It is important to note that every state has different regulations on registration as a Landscape Architect. For example, the state of Vermont only requires a four year degree from an accredited Landscape Architecture program while in the state of Arizona requires a four year degree, four years of working experience under a licensed Landscape Architect plus demonstrating competency by passing the demanding licensing examinations. In the state of California a four year degree from an accredited program plus two years working experience and completion of state exams are required. In few circumstances an individual without any educational background will be permitted to take the licensing exams after completed a number of years experience under the guidance of a Landscape Architect. A Landscape Designer, Garden Designer and Landscape Contractor require no formal training or examinations.

A Landscape Architect is licensed to offer both commercial and full residential design services to include: urban design, site planning, environmental restoration, parks, private estates, golf courses, ski resorts and many other services. A Landscape Architect will be skilled, experienced, knowledgeable of local and state regulations, Homeowner Association requirements, and will be able to offer services from an initial consultation through the construction phase.

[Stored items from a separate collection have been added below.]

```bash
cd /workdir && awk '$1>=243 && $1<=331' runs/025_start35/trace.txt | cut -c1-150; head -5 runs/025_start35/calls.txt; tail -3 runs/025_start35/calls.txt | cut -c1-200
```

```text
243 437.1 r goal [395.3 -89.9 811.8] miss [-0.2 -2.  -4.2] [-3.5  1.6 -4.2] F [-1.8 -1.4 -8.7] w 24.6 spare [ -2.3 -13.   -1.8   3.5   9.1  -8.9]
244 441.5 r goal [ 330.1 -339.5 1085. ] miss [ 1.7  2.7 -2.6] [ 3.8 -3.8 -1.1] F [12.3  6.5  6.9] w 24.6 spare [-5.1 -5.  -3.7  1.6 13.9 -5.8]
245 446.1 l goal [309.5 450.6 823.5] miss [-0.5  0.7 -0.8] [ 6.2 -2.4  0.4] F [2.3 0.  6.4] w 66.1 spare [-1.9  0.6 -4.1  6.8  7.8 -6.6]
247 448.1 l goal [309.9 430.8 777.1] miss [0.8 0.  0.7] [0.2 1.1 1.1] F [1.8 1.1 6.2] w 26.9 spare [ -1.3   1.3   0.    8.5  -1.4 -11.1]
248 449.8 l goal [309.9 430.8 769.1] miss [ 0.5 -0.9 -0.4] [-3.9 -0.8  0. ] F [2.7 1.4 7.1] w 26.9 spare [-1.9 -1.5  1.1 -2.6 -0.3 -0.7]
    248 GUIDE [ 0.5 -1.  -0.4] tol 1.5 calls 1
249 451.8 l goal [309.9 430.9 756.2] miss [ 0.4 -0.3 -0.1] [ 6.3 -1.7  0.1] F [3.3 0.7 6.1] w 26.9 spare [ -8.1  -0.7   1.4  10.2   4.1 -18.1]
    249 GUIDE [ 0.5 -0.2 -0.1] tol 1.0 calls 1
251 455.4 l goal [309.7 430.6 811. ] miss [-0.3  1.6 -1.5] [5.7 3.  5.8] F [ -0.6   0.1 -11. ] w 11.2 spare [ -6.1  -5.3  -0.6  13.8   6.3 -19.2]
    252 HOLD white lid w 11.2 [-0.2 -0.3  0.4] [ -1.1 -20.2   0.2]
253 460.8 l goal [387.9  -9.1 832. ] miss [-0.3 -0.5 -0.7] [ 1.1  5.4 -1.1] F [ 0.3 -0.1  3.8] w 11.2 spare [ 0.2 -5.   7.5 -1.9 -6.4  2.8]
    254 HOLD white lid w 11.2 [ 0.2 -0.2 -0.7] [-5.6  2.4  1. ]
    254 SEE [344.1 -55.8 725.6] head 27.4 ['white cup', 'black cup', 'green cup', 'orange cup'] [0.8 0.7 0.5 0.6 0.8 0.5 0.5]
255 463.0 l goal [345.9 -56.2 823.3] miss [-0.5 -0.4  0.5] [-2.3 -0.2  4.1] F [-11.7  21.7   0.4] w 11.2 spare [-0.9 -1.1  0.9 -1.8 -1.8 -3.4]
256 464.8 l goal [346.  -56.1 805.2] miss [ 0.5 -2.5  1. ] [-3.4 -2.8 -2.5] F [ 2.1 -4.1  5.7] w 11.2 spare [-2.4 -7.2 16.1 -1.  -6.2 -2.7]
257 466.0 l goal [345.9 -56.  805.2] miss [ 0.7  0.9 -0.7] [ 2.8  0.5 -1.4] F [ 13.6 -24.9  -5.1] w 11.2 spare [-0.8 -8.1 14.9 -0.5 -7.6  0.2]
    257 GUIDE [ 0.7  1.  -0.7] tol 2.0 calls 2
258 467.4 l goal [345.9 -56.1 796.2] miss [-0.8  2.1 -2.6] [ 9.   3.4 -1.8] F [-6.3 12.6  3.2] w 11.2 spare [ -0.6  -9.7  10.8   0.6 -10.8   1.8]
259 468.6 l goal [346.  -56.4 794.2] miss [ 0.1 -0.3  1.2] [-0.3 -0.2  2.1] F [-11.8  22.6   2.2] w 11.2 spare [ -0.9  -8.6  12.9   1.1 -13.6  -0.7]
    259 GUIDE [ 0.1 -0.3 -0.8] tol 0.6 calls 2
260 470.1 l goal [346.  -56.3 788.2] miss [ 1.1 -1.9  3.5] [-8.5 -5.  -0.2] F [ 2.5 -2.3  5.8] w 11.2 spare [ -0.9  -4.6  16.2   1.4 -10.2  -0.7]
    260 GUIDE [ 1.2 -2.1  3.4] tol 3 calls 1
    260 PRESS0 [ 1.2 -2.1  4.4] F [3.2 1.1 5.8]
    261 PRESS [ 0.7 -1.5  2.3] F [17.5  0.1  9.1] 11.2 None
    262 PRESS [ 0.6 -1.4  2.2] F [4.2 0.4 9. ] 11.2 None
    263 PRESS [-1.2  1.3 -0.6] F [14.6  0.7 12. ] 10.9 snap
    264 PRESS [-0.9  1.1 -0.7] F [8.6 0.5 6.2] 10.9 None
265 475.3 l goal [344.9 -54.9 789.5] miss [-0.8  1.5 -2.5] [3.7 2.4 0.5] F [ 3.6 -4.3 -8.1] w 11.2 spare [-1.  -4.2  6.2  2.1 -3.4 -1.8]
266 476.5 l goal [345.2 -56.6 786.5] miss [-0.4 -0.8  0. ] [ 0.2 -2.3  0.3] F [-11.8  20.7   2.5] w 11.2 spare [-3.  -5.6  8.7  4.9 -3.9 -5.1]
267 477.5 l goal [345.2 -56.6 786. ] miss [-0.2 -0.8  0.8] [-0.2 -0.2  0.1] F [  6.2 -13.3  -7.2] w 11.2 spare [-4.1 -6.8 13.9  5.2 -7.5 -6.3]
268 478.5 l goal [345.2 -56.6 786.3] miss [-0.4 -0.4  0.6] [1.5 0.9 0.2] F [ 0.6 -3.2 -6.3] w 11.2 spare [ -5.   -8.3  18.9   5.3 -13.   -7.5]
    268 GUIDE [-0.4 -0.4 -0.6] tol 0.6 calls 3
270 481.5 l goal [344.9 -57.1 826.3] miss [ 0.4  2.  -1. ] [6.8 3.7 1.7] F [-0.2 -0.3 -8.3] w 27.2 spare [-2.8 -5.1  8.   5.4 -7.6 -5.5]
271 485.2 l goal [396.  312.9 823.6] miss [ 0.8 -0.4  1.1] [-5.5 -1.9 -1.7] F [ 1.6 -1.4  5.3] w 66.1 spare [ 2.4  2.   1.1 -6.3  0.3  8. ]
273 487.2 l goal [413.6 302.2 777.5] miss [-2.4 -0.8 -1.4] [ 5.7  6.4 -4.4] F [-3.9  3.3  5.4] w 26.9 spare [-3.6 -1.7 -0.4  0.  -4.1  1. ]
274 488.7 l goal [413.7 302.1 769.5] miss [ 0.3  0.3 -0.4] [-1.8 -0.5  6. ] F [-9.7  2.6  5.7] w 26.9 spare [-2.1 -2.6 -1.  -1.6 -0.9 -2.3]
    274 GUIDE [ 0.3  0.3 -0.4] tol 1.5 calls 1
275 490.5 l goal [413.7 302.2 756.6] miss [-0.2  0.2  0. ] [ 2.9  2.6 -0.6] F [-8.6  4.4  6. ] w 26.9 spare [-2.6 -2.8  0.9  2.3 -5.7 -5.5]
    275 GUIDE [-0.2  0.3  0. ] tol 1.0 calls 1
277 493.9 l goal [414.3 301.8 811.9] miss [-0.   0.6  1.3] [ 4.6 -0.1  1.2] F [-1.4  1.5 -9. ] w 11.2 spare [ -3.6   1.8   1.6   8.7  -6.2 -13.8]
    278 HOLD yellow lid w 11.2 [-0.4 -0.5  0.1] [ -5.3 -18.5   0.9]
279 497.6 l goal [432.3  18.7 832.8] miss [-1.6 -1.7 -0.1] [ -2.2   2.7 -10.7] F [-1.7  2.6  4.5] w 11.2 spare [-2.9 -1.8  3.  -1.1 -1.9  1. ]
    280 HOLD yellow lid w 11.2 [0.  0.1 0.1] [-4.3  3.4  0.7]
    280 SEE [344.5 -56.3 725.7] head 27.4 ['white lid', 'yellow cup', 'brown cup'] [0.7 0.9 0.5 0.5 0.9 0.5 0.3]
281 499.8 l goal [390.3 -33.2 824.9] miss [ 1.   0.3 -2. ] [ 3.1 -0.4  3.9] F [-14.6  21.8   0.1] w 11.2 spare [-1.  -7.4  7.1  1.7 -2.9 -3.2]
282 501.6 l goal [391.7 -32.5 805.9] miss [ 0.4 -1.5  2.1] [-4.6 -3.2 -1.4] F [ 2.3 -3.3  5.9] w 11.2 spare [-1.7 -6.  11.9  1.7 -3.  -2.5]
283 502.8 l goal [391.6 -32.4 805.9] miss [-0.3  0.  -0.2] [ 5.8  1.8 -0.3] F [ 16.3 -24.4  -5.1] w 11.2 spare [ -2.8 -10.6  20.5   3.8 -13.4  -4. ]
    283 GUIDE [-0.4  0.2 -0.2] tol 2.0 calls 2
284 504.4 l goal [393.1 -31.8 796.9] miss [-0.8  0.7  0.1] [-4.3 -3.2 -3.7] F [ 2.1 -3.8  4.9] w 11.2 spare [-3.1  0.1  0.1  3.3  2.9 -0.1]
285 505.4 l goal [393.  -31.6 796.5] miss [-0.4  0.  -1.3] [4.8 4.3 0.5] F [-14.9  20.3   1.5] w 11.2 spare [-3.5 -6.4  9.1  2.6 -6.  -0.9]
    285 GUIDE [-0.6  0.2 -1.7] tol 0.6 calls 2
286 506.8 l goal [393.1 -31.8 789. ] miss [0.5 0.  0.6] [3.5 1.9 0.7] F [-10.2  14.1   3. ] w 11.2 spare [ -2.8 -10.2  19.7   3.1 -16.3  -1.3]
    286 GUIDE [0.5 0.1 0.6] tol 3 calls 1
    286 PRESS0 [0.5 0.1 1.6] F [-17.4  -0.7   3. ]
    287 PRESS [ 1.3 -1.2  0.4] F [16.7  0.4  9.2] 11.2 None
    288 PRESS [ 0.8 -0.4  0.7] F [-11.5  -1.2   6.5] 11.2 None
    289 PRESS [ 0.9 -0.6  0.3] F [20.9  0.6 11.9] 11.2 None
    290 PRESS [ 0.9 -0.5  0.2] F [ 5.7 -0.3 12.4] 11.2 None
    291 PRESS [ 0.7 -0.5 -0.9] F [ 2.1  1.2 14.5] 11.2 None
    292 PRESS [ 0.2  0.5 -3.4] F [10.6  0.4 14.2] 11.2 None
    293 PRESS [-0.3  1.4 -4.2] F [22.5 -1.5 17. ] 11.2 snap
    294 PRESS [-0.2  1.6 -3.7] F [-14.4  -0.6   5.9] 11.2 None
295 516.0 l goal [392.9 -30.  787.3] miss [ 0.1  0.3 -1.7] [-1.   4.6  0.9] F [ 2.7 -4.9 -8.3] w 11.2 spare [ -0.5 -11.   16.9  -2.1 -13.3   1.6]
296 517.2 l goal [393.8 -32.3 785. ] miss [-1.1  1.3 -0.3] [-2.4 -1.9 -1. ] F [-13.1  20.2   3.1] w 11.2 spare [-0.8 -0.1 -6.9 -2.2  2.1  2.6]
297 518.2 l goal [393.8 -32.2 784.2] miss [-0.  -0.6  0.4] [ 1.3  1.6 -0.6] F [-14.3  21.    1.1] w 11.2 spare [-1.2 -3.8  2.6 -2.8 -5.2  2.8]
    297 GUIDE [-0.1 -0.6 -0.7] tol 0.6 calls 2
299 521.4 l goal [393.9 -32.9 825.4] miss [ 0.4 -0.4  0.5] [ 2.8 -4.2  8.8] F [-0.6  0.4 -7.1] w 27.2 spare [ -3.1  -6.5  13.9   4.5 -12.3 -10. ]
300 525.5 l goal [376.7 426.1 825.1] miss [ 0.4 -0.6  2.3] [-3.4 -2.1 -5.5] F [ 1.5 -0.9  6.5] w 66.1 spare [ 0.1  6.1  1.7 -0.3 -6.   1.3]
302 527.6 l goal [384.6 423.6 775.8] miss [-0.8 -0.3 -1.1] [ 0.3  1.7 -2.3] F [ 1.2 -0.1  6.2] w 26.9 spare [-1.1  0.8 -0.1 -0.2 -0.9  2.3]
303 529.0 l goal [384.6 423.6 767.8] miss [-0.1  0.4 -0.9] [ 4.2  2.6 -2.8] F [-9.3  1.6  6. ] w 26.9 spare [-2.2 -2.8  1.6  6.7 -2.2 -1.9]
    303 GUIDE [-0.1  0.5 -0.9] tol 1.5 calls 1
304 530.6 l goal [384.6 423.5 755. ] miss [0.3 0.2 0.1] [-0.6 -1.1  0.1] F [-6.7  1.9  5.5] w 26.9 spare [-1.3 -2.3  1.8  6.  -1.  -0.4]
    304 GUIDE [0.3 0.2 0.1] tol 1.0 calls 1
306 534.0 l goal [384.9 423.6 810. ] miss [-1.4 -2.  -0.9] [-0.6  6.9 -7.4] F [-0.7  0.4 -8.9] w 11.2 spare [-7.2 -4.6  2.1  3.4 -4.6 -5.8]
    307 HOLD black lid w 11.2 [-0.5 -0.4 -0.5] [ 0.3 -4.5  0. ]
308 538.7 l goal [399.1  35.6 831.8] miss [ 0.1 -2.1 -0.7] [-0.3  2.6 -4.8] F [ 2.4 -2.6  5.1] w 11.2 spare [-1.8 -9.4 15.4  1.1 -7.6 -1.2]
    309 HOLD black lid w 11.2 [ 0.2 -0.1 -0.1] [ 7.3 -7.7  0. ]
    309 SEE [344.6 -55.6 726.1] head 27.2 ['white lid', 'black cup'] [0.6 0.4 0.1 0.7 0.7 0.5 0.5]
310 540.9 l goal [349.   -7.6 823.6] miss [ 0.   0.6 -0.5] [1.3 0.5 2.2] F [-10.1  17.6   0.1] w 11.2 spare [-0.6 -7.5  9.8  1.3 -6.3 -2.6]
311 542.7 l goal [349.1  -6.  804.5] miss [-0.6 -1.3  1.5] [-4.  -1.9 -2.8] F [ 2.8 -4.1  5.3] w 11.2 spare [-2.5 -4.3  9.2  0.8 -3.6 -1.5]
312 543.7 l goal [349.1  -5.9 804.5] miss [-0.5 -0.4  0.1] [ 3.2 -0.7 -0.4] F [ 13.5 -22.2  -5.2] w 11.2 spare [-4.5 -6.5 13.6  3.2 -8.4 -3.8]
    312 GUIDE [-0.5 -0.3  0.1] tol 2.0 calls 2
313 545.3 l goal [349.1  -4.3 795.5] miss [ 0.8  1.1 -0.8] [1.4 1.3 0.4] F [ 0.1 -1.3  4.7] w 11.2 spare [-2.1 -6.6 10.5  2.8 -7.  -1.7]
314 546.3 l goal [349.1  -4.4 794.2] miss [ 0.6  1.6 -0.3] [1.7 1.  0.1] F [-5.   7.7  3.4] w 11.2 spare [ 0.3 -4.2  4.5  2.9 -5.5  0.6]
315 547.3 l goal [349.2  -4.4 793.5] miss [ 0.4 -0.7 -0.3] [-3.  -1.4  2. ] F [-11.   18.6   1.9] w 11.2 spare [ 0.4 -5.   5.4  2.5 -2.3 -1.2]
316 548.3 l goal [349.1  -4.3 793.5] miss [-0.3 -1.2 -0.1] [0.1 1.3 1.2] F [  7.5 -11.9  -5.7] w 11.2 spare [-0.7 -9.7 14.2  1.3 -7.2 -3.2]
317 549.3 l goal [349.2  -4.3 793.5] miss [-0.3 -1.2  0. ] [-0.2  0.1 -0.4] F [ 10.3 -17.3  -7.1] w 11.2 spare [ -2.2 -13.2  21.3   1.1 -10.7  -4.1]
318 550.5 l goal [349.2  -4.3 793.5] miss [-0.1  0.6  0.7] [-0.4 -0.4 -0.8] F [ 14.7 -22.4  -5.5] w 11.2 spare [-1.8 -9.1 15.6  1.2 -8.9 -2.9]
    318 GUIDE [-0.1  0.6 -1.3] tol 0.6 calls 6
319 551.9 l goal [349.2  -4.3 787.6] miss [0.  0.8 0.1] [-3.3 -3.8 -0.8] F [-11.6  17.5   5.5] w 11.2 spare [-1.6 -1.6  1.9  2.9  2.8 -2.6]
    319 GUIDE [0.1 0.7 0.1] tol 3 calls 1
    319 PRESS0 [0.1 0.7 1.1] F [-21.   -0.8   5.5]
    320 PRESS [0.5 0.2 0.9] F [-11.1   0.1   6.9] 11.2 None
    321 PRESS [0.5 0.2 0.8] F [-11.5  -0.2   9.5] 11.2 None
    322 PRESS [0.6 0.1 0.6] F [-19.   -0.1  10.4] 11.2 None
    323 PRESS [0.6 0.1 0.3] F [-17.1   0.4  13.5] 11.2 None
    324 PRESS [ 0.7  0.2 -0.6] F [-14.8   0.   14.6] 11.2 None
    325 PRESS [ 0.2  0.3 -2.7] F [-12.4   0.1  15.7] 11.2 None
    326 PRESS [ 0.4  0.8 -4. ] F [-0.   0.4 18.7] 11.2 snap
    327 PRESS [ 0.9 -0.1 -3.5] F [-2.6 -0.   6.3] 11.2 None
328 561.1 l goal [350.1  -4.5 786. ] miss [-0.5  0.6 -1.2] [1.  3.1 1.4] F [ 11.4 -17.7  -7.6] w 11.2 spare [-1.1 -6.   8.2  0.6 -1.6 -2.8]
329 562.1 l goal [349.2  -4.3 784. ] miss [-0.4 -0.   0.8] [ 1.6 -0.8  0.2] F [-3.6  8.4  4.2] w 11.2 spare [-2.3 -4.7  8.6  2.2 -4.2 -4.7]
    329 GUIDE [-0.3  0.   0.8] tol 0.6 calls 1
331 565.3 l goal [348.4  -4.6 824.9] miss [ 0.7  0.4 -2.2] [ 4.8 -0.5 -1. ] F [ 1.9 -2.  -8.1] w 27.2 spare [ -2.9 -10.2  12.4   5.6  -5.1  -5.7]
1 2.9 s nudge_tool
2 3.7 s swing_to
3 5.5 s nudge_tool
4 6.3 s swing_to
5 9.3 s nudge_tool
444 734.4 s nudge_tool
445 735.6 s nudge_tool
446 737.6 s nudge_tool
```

Common deliverables offered by a Landscape Architecture firm will include:


Landscape Conceptual/Schematic Plan – (required by most HOA’s)

Landscape Construction Plan – (Required by most HOA and Cities)

Landscape Construction Details – (Required by most HOA and Cities)

Landscape Planting Plans – (Required by most HOA and Cities)

Landscape Irrigation Plans – (Required by most HOA and Cities)

Landscape Grading & Drainage Plans – (Required by most HOA and Cities)

Fuel Modification Plans – (Required by many Cities)

A Landscape/Garden Designer are not licensed or regulated by the State of California, are not required to obtain educational and/or training background and are limited to preparing the following plans for a single family home only.


Landscape Conceptual Plan – (Required by most HOA’s)

Landscape Planting Plan – (Required by most HOA and Cities)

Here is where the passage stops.